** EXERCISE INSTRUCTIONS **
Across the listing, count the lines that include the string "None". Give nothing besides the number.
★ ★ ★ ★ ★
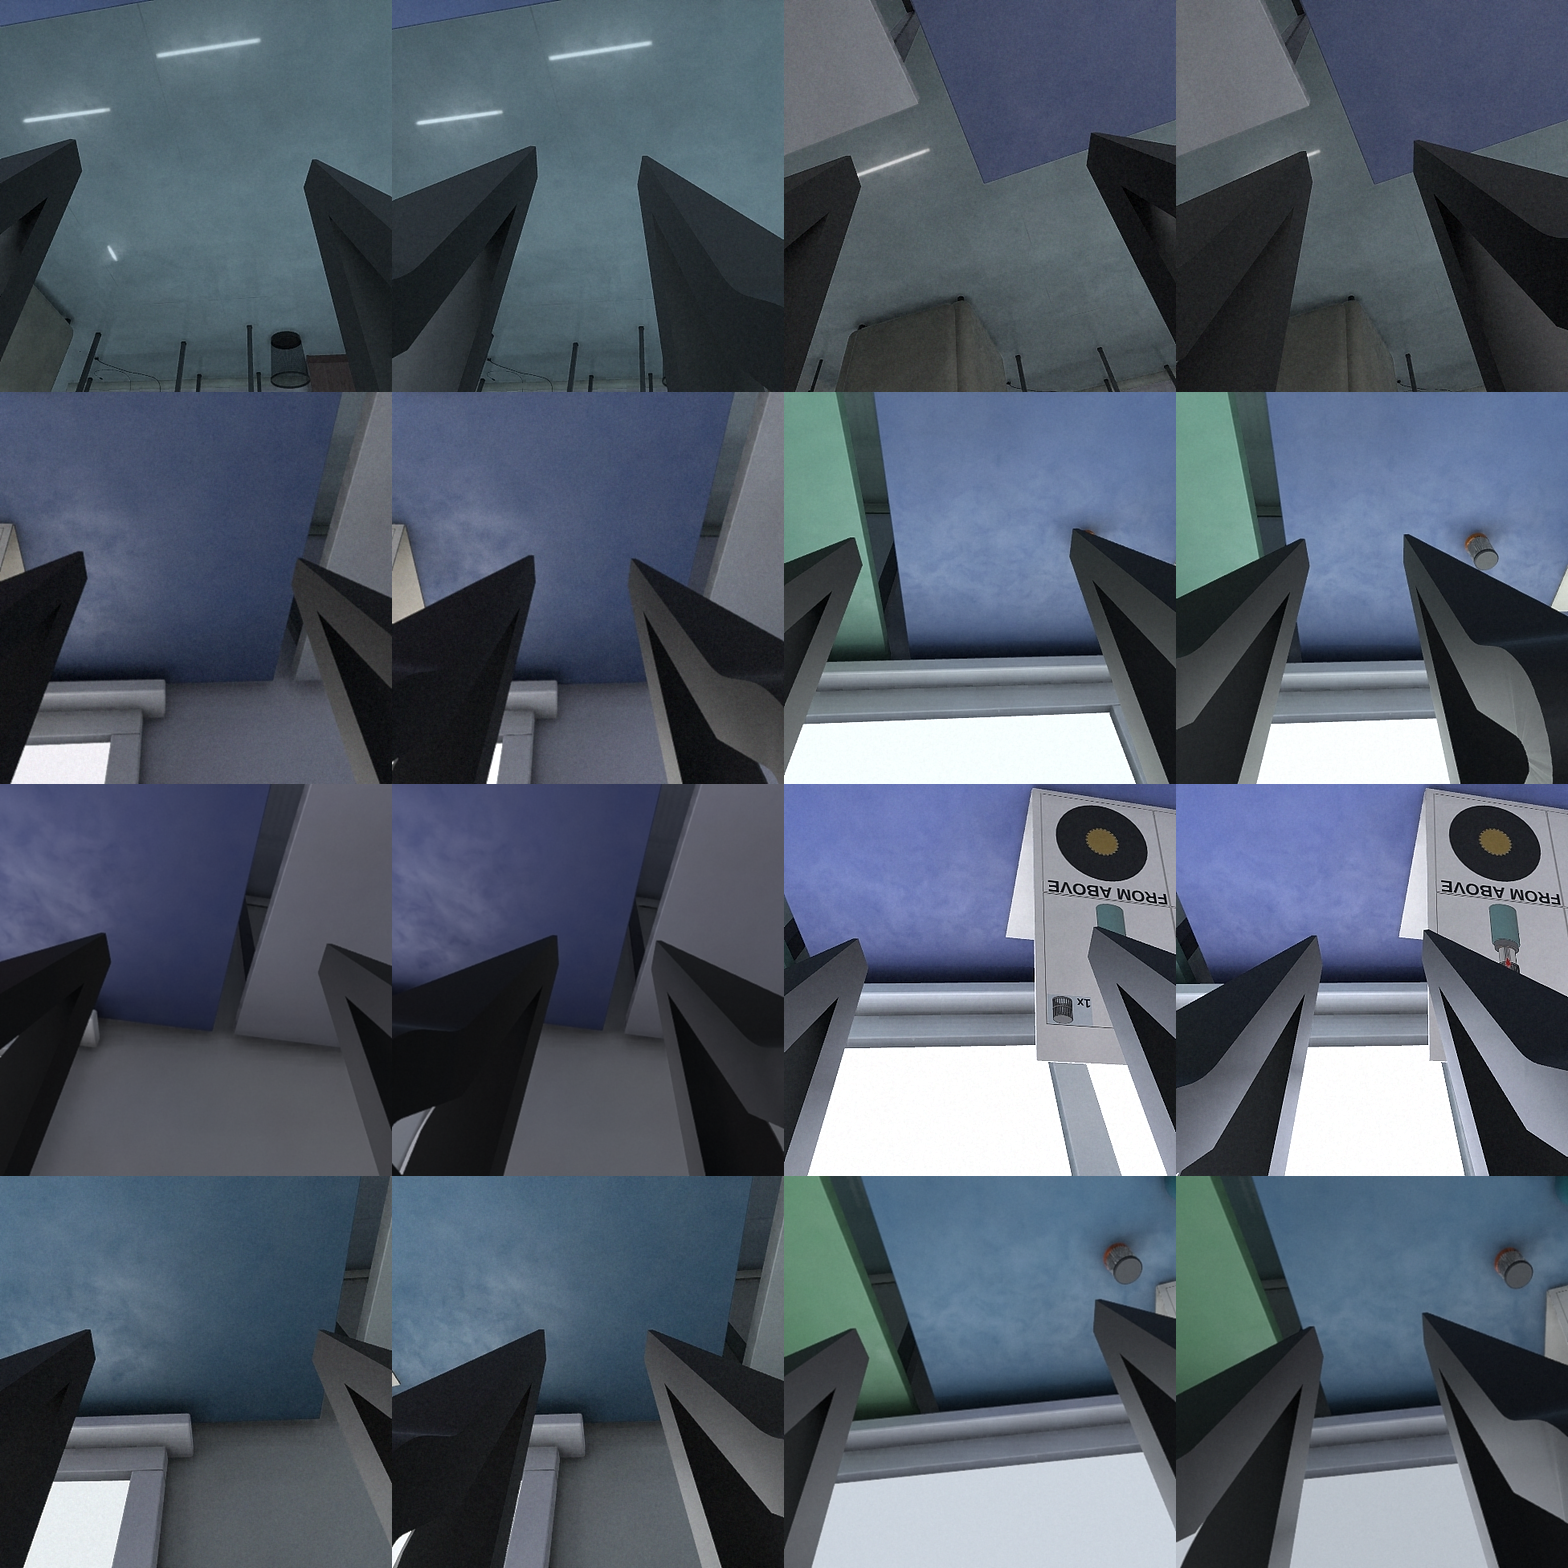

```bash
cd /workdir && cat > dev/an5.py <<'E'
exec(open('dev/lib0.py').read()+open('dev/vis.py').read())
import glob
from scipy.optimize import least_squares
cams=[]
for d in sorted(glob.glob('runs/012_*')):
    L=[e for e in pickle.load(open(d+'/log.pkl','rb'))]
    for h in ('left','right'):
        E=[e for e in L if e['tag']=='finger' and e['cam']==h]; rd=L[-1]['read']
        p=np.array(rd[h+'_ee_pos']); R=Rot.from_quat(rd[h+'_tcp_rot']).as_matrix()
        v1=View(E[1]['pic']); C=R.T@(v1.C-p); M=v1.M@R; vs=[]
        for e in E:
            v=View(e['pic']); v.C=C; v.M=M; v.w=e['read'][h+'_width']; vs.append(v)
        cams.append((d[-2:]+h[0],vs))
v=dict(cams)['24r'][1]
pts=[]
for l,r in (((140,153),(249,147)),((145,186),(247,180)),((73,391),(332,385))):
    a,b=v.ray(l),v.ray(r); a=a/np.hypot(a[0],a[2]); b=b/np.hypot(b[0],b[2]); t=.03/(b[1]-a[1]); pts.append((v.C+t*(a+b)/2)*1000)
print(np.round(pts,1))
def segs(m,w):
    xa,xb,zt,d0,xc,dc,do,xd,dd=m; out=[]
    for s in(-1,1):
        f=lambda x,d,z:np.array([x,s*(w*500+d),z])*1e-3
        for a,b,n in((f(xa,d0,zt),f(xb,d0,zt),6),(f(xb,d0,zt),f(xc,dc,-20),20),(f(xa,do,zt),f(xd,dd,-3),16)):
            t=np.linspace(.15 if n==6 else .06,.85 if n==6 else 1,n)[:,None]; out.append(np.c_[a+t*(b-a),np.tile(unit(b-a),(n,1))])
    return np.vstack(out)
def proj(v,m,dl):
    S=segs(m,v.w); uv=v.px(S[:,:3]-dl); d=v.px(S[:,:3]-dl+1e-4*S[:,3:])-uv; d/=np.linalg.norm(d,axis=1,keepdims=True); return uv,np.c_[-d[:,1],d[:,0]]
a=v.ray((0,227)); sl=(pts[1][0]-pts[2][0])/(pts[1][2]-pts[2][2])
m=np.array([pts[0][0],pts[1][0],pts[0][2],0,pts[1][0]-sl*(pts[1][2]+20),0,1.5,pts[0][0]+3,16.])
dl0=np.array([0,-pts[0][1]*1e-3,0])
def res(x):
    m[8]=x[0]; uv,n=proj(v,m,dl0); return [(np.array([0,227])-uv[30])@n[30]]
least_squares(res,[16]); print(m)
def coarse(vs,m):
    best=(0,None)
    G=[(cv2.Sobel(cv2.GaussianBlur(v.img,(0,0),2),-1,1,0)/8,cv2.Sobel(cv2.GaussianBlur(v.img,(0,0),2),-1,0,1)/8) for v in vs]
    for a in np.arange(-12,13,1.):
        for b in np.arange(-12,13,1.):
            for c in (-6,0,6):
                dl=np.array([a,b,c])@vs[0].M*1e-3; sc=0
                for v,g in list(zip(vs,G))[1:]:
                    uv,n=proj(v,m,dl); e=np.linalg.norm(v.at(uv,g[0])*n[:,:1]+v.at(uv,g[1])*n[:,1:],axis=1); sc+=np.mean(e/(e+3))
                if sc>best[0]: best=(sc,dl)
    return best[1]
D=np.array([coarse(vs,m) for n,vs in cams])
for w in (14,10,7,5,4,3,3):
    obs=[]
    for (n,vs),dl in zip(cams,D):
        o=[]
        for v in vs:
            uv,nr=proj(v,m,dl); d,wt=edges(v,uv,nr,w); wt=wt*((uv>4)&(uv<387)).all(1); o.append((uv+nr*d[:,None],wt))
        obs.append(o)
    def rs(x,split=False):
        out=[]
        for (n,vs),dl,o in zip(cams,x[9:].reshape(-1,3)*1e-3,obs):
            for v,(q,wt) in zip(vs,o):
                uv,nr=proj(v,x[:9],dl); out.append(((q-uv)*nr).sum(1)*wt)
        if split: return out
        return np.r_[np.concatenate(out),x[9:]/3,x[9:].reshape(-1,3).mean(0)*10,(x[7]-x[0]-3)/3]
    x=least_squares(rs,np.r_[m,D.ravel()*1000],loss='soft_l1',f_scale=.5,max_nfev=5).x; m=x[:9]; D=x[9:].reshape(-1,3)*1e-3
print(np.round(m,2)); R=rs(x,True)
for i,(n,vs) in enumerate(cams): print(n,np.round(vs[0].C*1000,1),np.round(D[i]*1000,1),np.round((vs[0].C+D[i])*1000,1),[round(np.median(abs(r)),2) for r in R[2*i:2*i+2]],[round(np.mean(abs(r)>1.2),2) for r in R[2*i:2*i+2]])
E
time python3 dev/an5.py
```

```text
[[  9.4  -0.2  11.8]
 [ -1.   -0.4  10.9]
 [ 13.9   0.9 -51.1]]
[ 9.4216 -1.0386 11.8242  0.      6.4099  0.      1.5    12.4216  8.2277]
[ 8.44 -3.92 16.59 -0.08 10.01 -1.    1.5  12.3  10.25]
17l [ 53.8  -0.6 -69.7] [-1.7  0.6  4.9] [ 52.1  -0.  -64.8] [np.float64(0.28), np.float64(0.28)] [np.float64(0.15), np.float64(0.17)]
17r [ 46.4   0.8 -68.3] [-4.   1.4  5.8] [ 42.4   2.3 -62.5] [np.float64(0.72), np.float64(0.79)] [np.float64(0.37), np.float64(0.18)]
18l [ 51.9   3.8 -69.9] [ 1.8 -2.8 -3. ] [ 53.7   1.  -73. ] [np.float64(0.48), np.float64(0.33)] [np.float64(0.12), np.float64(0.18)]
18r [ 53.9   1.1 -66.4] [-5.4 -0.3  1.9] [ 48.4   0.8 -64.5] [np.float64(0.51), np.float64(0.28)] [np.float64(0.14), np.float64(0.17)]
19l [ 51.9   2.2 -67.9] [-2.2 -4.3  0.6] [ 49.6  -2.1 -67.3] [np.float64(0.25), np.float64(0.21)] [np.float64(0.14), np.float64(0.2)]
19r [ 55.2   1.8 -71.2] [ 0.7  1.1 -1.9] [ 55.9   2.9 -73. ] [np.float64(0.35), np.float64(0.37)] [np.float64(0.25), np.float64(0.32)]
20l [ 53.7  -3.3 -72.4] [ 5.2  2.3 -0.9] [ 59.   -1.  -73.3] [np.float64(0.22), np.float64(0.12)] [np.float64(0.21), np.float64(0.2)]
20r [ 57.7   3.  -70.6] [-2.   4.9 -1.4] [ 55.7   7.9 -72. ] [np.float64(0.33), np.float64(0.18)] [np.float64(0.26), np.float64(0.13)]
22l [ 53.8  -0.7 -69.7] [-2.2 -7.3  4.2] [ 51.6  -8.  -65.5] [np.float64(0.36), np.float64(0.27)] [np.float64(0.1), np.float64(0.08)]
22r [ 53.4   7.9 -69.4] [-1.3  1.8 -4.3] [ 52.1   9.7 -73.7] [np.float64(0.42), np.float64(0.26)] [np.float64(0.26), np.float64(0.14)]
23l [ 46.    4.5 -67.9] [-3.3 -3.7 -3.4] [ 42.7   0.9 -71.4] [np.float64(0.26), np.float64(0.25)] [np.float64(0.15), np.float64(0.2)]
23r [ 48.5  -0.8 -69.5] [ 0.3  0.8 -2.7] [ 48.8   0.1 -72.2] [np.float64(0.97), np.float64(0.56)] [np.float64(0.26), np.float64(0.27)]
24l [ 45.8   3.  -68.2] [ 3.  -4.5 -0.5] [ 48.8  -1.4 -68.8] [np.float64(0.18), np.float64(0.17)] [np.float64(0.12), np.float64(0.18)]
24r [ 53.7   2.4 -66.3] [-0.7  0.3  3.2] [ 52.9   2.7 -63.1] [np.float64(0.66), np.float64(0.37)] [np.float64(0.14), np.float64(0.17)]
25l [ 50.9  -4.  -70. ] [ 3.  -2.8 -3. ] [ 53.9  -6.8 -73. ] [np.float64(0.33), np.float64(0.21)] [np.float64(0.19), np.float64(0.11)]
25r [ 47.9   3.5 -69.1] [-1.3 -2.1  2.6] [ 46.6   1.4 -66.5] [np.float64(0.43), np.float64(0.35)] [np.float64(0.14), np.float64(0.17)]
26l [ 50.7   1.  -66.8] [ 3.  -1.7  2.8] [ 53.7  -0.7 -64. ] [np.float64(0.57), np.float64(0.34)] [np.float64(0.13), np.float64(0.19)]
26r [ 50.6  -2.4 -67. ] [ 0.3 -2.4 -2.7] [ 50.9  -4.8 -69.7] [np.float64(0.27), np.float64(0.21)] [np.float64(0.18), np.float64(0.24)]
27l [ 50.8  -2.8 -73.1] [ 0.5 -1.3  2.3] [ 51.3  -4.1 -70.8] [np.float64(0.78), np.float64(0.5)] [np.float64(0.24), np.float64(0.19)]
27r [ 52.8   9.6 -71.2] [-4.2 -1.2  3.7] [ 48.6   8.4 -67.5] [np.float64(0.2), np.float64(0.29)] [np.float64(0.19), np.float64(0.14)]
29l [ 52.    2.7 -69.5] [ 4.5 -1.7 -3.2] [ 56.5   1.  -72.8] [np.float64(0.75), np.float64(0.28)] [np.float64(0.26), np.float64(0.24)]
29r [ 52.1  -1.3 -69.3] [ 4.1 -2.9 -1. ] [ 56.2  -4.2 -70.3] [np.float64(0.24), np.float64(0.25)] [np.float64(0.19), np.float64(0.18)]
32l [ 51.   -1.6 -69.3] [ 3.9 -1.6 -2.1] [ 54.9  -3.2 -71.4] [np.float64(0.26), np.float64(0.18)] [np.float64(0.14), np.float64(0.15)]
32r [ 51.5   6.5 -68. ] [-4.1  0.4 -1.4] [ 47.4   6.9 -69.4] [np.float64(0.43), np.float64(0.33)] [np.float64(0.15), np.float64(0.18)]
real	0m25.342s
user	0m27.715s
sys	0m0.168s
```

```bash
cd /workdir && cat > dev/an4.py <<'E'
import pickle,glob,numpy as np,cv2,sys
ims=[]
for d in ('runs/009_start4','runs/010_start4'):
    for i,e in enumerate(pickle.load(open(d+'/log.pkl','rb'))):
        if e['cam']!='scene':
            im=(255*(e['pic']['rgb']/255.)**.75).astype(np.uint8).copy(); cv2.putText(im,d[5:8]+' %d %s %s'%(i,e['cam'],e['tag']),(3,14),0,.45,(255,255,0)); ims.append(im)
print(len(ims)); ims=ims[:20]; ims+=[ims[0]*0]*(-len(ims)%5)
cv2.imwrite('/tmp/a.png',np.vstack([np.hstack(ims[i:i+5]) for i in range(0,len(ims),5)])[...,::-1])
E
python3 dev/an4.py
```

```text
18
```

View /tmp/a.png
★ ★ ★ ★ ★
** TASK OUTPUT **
3